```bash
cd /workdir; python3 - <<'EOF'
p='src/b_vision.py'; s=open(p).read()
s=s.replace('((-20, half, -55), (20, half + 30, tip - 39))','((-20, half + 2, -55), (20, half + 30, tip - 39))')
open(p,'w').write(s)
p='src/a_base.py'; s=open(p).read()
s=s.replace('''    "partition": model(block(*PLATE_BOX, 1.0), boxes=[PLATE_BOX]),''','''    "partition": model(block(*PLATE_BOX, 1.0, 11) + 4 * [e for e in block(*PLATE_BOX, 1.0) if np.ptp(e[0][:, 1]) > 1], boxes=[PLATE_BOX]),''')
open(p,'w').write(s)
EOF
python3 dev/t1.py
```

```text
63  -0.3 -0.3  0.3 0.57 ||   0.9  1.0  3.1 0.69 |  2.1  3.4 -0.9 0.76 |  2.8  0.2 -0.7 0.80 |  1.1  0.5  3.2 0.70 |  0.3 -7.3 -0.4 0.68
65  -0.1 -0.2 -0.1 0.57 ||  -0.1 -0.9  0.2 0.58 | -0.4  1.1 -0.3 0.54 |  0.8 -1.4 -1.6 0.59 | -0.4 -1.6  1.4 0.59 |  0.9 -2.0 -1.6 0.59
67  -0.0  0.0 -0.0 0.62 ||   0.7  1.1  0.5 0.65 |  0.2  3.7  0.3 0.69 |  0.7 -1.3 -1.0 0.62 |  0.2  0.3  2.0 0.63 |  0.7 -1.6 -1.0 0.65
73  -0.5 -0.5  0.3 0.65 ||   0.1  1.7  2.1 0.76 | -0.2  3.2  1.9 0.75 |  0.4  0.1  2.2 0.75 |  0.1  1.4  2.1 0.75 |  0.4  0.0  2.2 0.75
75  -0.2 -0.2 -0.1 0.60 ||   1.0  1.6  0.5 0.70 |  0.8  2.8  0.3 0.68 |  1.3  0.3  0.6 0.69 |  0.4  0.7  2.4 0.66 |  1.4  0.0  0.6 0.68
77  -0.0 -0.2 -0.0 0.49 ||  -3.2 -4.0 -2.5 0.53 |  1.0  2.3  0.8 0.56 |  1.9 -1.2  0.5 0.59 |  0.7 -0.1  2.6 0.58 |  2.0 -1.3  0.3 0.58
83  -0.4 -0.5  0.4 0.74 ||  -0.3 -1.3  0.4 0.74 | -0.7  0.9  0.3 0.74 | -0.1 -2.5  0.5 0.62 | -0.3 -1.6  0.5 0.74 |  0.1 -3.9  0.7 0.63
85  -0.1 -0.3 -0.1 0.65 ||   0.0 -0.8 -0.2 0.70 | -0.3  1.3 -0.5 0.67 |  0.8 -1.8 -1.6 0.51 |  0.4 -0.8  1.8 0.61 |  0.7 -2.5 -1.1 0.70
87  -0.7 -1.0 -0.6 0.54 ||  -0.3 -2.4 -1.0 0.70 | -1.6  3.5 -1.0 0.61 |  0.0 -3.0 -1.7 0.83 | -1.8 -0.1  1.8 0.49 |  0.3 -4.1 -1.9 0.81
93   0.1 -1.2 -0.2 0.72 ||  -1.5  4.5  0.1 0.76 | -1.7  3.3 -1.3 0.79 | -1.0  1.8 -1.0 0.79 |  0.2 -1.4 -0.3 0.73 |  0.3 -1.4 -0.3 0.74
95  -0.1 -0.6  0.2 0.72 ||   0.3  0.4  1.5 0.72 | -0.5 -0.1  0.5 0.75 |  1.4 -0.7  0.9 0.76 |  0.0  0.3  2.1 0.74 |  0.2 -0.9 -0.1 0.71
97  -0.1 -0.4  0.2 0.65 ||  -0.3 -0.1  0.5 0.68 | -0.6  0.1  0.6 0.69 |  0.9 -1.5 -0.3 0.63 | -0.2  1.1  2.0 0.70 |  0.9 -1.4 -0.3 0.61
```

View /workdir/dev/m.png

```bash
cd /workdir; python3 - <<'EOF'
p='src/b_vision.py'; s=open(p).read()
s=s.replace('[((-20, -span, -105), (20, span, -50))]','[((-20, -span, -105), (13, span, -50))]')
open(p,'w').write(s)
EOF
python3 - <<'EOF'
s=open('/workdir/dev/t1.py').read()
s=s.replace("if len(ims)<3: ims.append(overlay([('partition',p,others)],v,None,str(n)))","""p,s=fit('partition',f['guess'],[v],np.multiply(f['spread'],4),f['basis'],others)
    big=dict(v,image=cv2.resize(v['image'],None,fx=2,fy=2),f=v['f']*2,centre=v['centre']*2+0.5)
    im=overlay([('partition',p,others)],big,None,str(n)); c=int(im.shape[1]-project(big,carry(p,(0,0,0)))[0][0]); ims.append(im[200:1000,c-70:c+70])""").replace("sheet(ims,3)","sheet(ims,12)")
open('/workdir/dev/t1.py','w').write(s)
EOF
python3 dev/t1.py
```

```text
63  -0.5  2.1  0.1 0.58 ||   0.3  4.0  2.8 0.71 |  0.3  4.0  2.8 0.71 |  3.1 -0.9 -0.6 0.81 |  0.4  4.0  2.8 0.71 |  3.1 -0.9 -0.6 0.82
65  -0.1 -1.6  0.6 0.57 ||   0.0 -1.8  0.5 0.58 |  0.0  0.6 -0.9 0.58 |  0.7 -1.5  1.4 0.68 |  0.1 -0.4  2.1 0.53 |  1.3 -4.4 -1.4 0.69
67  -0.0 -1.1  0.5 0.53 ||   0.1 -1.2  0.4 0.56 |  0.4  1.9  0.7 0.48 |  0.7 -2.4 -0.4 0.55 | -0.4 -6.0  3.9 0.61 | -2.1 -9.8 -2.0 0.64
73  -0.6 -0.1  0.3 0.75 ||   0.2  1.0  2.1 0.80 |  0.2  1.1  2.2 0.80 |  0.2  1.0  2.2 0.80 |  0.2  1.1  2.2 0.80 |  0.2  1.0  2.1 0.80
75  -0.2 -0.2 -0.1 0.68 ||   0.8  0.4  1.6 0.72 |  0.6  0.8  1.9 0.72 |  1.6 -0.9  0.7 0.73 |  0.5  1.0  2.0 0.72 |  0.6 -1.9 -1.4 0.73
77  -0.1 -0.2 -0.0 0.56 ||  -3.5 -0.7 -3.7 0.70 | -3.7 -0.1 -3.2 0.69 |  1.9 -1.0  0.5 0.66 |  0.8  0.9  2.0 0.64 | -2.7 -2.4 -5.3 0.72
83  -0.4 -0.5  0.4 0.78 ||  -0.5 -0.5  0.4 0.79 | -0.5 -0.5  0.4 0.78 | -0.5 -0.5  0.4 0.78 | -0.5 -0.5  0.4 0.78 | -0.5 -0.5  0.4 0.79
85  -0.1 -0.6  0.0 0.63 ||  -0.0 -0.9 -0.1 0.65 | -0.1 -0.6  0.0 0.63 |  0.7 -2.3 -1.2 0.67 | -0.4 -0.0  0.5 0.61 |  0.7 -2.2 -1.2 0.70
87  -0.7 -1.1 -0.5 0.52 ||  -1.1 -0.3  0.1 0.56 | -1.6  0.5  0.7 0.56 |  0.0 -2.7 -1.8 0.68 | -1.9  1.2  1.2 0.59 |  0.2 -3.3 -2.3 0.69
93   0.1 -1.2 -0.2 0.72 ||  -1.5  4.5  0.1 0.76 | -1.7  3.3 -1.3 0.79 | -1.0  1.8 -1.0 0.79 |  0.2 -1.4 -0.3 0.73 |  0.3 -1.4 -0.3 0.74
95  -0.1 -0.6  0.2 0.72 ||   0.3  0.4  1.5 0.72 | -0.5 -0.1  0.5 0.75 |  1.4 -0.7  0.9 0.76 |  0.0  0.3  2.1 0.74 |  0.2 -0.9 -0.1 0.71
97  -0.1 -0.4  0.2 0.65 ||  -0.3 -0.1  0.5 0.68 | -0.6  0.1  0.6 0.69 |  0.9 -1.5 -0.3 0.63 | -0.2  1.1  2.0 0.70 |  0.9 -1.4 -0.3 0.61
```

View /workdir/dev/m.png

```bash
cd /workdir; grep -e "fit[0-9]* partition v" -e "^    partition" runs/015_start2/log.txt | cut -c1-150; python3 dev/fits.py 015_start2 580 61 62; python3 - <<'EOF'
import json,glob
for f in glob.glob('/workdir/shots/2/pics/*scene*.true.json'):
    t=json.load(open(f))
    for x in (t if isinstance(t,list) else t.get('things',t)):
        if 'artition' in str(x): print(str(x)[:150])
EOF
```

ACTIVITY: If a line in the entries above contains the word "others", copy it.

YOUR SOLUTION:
s=s.replace("if len(ims)<3: ims.append(overlay([('partition',p,others)],v,None,str(n)))","""p,s=fit('partition',f['guess'],[v],np.multiply(f['spread'],4),f['basis'],others)
    im=overlay([('partition',p,others)],big,None,str(n)); c=int(im.shape[1]-project(big,carry(p,(0,0,0)))[0][0]); ims.append(im[200:1000,c-70:c+70])""").replace("sheet(ims,3)","sheet(ims,12)")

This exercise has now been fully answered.